The effects of macroprudential policy on Hong Kong’s housing market: a multivariate ordered probit-augmented vector autoregressive approach

Abstract

This study evaluates the effects of macroprudential policy on Hong Kong’s housing market using a multivariate ordered probit-augmented vector autoregressive model (MOP-VAR). The proposed MOP-VAR extends the conventional dummy policy variable approach by allowing explicit measurement of time-varying policy intensities that underlie policy rules, and thus facilitates analyses of bilateral relationship between house prices and multiple policy instruments when endogeneity exits among the instruments’ intensities and prices. An impulse response analysis suggests that the dampening effect of macroprudential tightening is stronger and more instantaneous on transactions than on prices. The eventual outcome as indicated by conditional forecasts is dominated by a strong and prolonged own price response to house price shocks and other external developments that undermine the policy’s effectiveness. Moreover, over the long haul, a combination of a stamp duty and stress test tends to be more effective than restricting the loan-to-value ratio in triggering a trend reversal in house prices, despite the government’s preference for the latter. The out-of-sample probabilistic forecasts of policy changes are mostly consistent with the observable outcomes.

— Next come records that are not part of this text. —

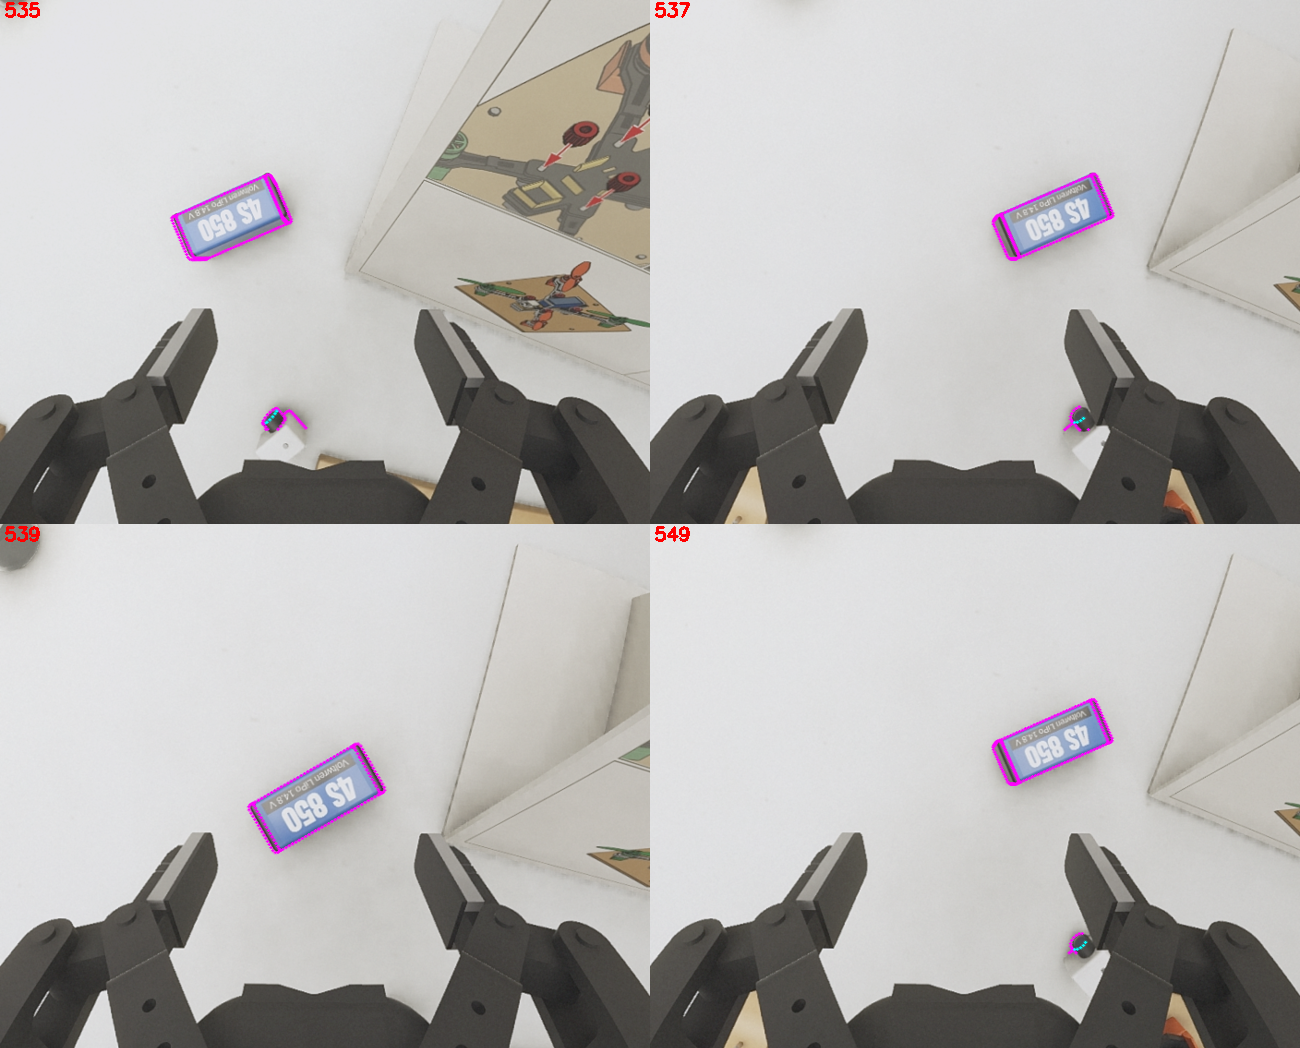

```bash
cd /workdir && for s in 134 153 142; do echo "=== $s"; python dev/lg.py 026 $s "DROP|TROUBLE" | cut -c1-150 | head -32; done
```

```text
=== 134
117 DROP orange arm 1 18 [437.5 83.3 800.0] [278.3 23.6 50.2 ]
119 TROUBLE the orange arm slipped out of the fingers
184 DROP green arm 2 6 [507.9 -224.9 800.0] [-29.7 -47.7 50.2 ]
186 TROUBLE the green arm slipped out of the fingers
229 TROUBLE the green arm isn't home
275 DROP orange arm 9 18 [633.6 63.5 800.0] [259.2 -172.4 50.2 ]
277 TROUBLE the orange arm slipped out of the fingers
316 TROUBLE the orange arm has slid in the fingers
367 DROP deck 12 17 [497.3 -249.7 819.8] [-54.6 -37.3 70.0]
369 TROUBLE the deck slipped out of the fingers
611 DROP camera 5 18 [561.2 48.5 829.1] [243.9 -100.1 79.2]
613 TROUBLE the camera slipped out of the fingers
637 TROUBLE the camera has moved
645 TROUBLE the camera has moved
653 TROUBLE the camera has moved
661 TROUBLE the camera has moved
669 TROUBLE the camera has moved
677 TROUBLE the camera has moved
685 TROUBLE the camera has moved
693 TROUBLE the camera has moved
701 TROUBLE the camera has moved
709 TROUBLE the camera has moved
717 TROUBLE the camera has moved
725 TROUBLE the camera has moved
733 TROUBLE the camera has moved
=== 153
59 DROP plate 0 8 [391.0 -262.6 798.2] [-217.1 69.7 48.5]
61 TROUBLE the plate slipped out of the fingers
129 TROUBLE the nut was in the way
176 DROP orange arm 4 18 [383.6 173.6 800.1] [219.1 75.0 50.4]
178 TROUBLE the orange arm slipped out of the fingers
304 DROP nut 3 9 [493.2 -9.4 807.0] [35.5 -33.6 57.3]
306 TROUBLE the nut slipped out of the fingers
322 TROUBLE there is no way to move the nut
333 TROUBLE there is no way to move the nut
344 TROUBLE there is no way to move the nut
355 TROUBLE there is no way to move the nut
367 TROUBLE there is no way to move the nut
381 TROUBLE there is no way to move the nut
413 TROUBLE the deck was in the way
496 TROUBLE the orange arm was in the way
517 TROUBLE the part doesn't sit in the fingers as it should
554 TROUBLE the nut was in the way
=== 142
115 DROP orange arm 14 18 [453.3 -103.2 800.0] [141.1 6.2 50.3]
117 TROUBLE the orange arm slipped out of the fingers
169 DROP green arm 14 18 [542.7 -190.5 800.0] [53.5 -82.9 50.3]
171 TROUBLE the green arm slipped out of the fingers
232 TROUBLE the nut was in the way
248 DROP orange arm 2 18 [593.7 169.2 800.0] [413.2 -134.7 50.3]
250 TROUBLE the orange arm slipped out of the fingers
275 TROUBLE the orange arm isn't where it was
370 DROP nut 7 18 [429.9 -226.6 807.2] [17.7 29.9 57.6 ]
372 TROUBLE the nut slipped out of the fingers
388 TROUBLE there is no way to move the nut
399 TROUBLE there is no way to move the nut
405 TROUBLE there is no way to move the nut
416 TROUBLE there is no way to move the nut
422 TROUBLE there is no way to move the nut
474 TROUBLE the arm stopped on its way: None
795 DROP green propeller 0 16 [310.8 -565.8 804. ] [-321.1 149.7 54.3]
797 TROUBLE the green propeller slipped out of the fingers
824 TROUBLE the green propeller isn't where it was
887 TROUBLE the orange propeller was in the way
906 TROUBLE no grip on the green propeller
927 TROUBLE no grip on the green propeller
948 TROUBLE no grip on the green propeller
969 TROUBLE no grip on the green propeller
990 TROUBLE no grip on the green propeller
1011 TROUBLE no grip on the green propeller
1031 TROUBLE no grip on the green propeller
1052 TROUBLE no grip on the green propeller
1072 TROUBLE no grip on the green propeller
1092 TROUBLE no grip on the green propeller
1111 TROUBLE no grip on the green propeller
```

Appendix: Estimation algorithm

• Stacking the observations and reorganizing the algebra of the VAR in (1) gives

  $$\tilde{Y} = \tilde{X}H + U,$$

  where \(\tilde{Y} = \left[ {\tilde{Y}_{1} , \ldots ,\tilde{Y}_{T} } \right]^{'}\) and \(U = \left[ {u_{1} , \cdots ,u_{T} } \right]^{'}\) are both \(T \times \left( {m + q} \right)\); \(\tilde{X}\) is the \(T \times \left( {n + \left( {m + q} \right)p} \right)\) matrix of the conforming exogenous and lagged variables; and \(H = \left[ {B A_{1} \cdots A_{p} } \right]^{'}\) is the \(\left( {n + \left( {m + q} \right)p} \right) \times \left( {m + q} \right)\) coefficient matrix. The Minnesota prior assumes the following distribution on \(h = vec\left( H \right)\):

  $$h \sim N\left( {\mu_{h} , V_{h} } \right),$$

  where \(\mu_{h}\) is a vector of zeros except for the elements corresponding to the first own lag of \(\tilde{Y}\) that equals one. The prior variance \(V_{h}\) is a diagonal matrix with the elements

  $$\left( {\frac{{\lambda_{1} }}{{l^{{\lambda_{3} }} }}} \right)^{2} {\text{if}} i = j\quad {\text{and }}\quad \left( {\frac{{\sigma_{i} \lambda_{1} \lambda_{2} }}{{\sigma_{j} l^{{\lambda_{3} }} }}} \right)^{2} {\text{if}}\quad i \ne j$$

  for lag \(l\) of the \(j^{th}\) variable in the \(i^{th}\) equation. \(\sigma_{i}\) is the OLS estimate of the standard deviation of the \(i^{th}\) error term. The prior variances of other exogenous variables are \(\lambda_{4}\). We set \(\lambda_{1} = 0.1, \lambda_{2} = 0.25, \lambda_{3} = 2,\, {\text{and}}\, \lambda_{4} = 10,000\). The VAR order is \(p = 2\).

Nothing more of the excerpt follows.